Out of curiosity, is it slow if you're just walking the headers too, and not writing them back to disk?

@seisgo So I'm still not able to reproduce yet, but I would like you to test something for me. What happens if you change your code to:

with segyio.open(args['input'], 'r') as iFile:
    spec = segyio.tools.metadata(iFile)

    # create output file
    with segyio.create(args['output'], spec) as oFile:
        for i in range(1+spec.ext_headers):
            oFile.text[i] = iFile.text[i]
        oFile.bin = iFile.bin
        oFile.header[-1] = {}
        oFile.header = iFile.header

Second-to-last line, i.e. write the last header first, then copy all. Is it as slow?

@jokva Sorry for answering late.
I have test as your advice.
To my surprise, at this time, with 'oFile.header[-1] = {}' or not, the traceheader copying is normal. I am really confused.
The version of segyio is 1.8.3, and the implementation is still on my RHEL computer. For a seismic file with size 5.8G, the copying process takes about 4 minutes. In addition, with tqdm monitoring, the iteration speed is about 4000+ it/s.

@jokva
I find the cause of this anomaly. The copying speed depends on the output file directory. If it's set as a subdirectory of /home, it works well. If it's set as a subdirectory of mounted hard disk, the speed is slow and reduces continuously.

Please check if it is same on your platform.

What kind of mounted hard disk is it? Does it happen to be a network drive (maybe NFS)? Are there any particular mount opts?

What if you do the oFile.header[-1] trick?

@jokva
The mount type is NTFS-3G, without particular opts.

I have tested oFile.header[-1] trick, it makes no difference.

Is it mounted with sync, by any chance? Check with mount | grep path where path is the drive root path, e.g. /media/external

A couple of other experiments would be interesting too - I'm afraid I can't debug it as I don't have an NTFS drive about.

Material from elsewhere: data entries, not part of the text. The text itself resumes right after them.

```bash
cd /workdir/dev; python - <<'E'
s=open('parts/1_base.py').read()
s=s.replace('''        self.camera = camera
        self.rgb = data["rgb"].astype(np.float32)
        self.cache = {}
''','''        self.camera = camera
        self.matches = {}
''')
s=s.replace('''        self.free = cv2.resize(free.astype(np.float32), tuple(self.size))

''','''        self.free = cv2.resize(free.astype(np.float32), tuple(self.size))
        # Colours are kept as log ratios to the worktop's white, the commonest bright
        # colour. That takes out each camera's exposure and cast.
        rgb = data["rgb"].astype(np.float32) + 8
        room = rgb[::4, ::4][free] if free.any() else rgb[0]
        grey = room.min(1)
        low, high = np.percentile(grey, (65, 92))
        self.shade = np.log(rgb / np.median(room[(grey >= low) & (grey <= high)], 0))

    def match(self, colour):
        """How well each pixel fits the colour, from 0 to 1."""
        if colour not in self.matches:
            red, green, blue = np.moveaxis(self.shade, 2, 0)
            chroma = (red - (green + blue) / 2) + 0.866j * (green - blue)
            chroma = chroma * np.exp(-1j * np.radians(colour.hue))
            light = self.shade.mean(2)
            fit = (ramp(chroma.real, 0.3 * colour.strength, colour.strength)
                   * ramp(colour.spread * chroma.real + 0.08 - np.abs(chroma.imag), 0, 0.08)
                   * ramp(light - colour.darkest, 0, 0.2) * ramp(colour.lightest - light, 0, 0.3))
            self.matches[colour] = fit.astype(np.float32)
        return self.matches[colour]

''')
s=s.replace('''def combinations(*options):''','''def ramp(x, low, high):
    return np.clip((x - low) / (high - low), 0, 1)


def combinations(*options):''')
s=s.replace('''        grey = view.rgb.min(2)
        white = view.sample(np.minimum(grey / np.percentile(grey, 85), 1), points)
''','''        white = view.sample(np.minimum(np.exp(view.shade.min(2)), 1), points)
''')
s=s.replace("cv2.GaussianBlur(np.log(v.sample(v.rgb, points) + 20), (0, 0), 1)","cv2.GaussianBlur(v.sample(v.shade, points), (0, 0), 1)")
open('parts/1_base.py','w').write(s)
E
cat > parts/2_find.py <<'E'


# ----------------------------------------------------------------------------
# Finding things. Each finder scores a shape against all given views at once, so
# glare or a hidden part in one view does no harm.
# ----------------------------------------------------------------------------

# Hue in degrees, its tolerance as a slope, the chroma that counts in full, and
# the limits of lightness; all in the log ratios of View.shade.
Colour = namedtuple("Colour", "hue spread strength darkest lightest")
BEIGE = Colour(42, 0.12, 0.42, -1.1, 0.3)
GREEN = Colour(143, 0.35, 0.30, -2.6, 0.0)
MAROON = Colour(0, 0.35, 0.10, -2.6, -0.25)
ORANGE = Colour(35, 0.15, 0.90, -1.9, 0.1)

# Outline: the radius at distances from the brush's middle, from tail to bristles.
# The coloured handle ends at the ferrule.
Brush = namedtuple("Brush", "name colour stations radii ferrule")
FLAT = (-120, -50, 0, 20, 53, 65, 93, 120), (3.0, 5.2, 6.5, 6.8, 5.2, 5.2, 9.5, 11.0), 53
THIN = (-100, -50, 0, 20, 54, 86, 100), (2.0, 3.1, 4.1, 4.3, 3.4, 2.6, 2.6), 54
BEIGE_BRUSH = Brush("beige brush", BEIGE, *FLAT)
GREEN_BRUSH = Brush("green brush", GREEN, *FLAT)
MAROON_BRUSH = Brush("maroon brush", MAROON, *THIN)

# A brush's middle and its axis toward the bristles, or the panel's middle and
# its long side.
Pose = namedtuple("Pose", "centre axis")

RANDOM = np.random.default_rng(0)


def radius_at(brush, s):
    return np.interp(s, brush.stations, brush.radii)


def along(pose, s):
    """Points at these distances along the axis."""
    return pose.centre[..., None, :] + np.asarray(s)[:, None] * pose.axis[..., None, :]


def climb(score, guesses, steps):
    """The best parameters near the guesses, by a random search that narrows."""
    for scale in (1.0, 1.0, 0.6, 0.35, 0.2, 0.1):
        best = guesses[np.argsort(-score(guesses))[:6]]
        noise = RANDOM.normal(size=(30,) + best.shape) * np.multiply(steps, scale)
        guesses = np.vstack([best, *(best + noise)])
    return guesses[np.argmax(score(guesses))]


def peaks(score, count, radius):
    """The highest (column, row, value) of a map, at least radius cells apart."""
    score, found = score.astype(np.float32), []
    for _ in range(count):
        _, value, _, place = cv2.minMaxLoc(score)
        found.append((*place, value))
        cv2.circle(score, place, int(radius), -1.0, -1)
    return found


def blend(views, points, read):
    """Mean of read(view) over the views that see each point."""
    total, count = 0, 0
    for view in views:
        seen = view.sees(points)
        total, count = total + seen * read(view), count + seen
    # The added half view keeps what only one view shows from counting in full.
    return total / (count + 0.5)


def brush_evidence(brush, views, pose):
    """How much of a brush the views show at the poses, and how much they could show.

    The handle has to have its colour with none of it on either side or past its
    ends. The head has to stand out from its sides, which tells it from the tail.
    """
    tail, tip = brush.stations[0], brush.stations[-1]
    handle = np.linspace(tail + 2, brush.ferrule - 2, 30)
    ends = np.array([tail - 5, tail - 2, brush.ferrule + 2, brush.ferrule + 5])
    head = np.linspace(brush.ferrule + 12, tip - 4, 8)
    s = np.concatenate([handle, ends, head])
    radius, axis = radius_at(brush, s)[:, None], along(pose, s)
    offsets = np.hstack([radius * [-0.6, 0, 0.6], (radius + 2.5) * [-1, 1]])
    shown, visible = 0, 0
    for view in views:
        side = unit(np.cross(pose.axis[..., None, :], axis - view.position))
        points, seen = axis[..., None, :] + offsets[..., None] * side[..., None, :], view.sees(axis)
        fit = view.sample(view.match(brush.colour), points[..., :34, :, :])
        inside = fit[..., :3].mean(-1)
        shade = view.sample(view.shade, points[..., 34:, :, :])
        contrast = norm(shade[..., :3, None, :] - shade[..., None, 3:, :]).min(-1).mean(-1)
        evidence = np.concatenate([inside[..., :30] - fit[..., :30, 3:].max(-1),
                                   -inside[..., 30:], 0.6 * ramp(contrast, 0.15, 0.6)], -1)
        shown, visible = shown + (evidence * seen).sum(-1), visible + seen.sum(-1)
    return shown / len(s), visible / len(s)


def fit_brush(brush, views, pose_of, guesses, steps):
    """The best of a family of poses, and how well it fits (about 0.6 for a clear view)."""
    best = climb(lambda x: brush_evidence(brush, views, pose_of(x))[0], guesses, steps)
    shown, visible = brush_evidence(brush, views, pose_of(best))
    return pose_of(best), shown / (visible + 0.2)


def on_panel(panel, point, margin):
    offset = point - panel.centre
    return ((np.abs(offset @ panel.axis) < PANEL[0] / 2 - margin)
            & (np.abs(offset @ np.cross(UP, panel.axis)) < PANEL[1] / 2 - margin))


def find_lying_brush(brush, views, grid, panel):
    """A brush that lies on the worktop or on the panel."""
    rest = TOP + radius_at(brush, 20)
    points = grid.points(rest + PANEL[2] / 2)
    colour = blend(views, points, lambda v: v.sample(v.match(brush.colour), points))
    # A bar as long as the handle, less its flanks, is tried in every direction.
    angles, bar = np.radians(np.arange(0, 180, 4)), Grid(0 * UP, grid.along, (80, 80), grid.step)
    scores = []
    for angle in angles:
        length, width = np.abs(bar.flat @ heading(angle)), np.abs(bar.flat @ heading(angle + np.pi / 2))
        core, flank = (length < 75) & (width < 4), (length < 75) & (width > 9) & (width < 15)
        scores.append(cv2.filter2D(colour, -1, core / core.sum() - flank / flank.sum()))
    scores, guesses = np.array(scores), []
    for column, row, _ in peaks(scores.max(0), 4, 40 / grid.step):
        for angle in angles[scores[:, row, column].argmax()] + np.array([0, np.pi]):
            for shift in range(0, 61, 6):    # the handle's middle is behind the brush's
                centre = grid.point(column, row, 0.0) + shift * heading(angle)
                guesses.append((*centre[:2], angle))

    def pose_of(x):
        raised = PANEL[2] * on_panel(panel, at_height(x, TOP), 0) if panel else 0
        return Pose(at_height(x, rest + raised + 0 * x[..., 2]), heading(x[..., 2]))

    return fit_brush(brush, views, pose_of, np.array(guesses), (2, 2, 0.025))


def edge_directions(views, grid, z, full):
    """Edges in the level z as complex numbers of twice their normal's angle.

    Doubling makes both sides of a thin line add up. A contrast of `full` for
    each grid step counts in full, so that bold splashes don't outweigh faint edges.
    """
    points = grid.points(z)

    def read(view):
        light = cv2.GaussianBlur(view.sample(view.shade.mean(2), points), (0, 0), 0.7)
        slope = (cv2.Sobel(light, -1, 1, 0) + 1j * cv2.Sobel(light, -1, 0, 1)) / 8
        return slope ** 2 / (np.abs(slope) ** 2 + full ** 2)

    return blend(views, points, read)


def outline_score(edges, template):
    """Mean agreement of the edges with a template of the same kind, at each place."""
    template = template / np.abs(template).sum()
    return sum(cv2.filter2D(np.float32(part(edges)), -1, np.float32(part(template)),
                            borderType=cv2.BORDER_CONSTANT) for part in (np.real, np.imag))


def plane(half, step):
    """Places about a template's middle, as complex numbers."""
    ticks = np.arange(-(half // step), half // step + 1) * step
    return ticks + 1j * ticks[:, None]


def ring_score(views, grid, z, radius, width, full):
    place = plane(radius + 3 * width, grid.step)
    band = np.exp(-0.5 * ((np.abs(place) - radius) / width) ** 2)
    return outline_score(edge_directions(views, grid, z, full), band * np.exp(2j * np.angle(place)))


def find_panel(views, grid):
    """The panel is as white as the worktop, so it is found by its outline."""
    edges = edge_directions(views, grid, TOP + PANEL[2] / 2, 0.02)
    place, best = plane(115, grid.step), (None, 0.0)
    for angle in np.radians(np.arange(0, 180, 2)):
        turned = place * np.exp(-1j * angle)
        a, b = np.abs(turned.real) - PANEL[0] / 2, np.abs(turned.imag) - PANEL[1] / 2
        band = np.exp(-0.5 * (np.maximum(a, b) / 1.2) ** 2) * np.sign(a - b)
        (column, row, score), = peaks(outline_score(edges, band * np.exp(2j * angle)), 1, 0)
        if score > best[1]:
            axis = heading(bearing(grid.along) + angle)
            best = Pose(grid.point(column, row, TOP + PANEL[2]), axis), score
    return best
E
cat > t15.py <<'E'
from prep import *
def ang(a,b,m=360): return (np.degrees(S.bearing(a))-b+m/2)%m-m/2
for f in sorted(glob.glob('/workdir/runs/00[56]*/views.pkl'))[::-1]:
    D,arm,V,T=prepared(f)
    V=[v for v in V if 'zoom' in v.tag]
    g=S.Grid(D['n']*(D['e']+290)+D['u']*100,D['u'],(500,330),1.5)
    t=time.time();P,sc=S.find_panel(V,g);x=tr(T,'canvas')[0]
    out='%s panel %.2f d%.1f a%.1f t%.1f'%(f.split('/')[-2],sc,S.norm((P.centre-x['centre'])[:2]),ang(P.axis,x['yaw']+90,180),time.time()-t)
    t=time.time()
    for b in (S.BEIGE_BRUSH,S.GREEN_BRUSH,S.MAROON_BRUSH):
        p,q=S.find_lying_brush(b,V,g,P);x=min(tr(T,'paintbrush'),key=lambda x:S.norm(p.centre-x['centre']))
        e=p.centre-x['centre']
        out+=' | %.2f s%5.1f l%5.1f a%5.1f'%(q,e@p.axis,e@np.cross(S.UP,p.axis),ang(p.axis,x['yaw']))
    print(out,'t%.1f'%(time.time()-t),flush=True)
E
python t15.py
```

Try writing both headers and traces in tandem:

for i in range(src.tracecount):
    dst.header[i] = src.header[i]
    dst.trace[i] = src.trace[i] 

If this makes fast again, it's probably seeking past unwritten stuff that tanks the performance.

edit: also, how is CPU usage? Is it high? Does ntfs-3g use a lot of CPU, or is it mostly idle?

edit2:
https://www.tuxera.com/community/ntfs-3g-faq/#slow

A highly sparse file is being regularly written or updated.

Which is exactly what you're doing.

@jokva
The slow copying operation is to directory diska. The output of mount | grep diska is
/dev/sda1 on /diska type fuseblk (rw,allow_other,blksize=4096

In comparison, the output of 'mount |grep home' is
/dev/sdc2 on /home type ext4 (rw)

Yes, writing both headers and traces makes difference.

When the output of the copying file is a ntfs-3g mounted directory, the copying speed is about 1000it/s, and CPU usage is about 50%.

When the output of the copying file is a ext4 mounted directory (/home), the speed is a bit faster, about 2000it/s with fluctuation, and CPU usage is higher than 50%, sometimes even approaching 100%.

It's not a great sign that CPU utilisation is so high even on ext4, but having >50% better performance on ext4 over ntfs-3g is expected.

I don't think is a problem with segyio, other than maybe documentation, it's a consequence of ntfs-3g. I'll get around to adding a FAQ entry for slow sparse writes, which is not obvious from the dst.header = src.header syntax.

Yes, from those above tests, it is not a problem with segyio.

Maybe I didn't make myself clear. The copying speed on ext4 is about twice over that on ntfs-3g.

I've added a proposed fix to this solution in the readme: #434

I'll consider this resolved, or at least the most likely cause identified, and it is outside of segyio.